Thematic Metamorphosis and Perception in the Symphony [No. 1] for Organ of Kaikhosru Sorabji

By Dr. Justin Henry Rubin


Kaikhosru Shapurji Sorabji (1892–1988) recognized his Symphony [No. 1] for Organ, from 1924, to be the seminal work in the development of his mature style. (1) His sizeable keyboard works predating the Symphony have a tendency to be freely rhapsodic and lack thematic development. The narrative in these pieces is based on loosely connected motives compelling the listener to forage for recurring musical material, only to be confronted with a seemingly endless stream of new ideas. Although through-composed works are not unusual during the first quarter of the 20th-century, the early works of Sorabji are remarkable due to their long duration. (2) The question of providing unity to extended forms, while maintaining a quasiimprovisational style, is the key problem that Sorabji confronts in his first multi-movement work for solo keyboard, the Symphony for Organ.

At the time of its composition, and even today, the magnitude of the Organ Symphony is unparalleled in its scale within the literature for the instrument, and indeed unprecedented in Sorabji’s previous output; his only earlier composition containing organ relegated the instrument to a marginal role in an orchestral piece. (3) The fact that Sorabji had only a few organ lessons from his mother and sometime later from another unidentified organist may suggest the reason he chose the instrument as to implement a method of thematic metamorphosis not encountered before in the history of Western music: it is an objective laboratory, one in which a contrapuntal instrument akin to the piano remains at his disposal, with the tonal capacity of a large orchestra, yet one that remains somewhat distant from the kind of invested involvement that he committed to the piano.

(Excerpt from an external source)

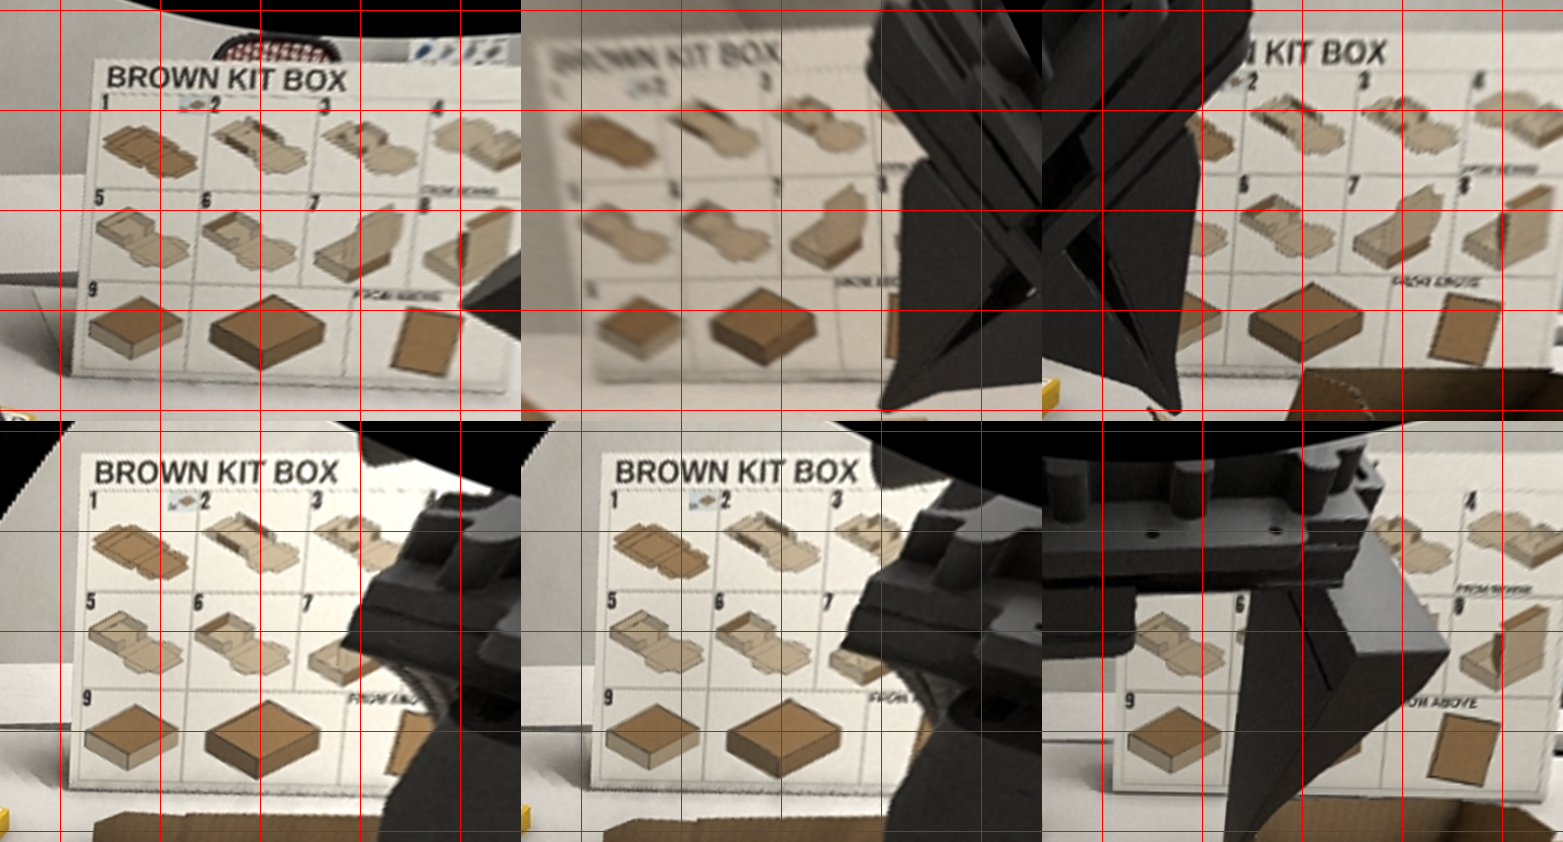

Although Sorabji casts the first two movements of the symphony in the conventional forms of a passacaglia and fugue, these a priori factors alone do not establish the type of perceptive path towards unity that the composer is seeking, nor the variety that would sustain cohesiveness in a piece that has a performance time of no less than two hours. Even in these forms, which are ordinarily associated with a paring down of materials, Sorabji does not refrain from presenting an abundance of motivic ideas, or the unrelenting ornamental figuration which is part and parcel of his dense, intricate style, in this effort to gain congruity. What he does create is a new approach to the interdependence between contrasting materials through a process of perception that can only be accomplished through a broad expanse of time — in effect, a gradual comprehension. As the work progresses, themes become intertwined and critically altered as they are restated. Some material is not reintroduced into the musical texture for over an hour, and even then in completely different contexts. This allows Sorabji to distil from each of the themes a proto-melodic profile, and make use of them as memory triggers to activate the perception of the listener, while metamorphosing, or even obscuring, the original function and character of the material. This is intensified when themes are carried forward from one movement to the next, but in which only the fundamental contours of the melodies are retained. In these cases, Sorabji drastically transforms the material through modifications to their intervallic content as well as their scope.

Due to the increasing length of his major compositions beginning with the Organ Symphony, the audible properties that formerly separated motivic elements as they were originally perceived by the listener become, in effect, indistinct. The limitation of the ear’s ability to retain and recall individual musical components within the expansive narrative developed by Sorabji is in fact utilized by the composer as the melodic contours alone become the connective tissues for recognition. In so doing, the importance of the specific intervallic content of any single musical line diminishes to the point where it becomes utterly unidentifiable when compared to its original statement.

(1) Alistair Hinton, brochure notes for Kaikhosru Shapurji Sorabji: Organ Symphony #1, Continuum CCD 1001/2, 1995.

(2) Schönberg’s strictly through-composed Drei Klavierstücke Op. 11, No. 3 is under two and one-half minutes in length, while a comparable work of Sorabji, such as the Sonata [No. 1] for Piano (1919), is over thirty.

(3) The Symphony [No. 1] for Piano, Large Orchestra, Chorus, and Organ was composed between 1921 and 1922, followed by the Black Mass which was intended to include organ, although work on the composition was abandoned.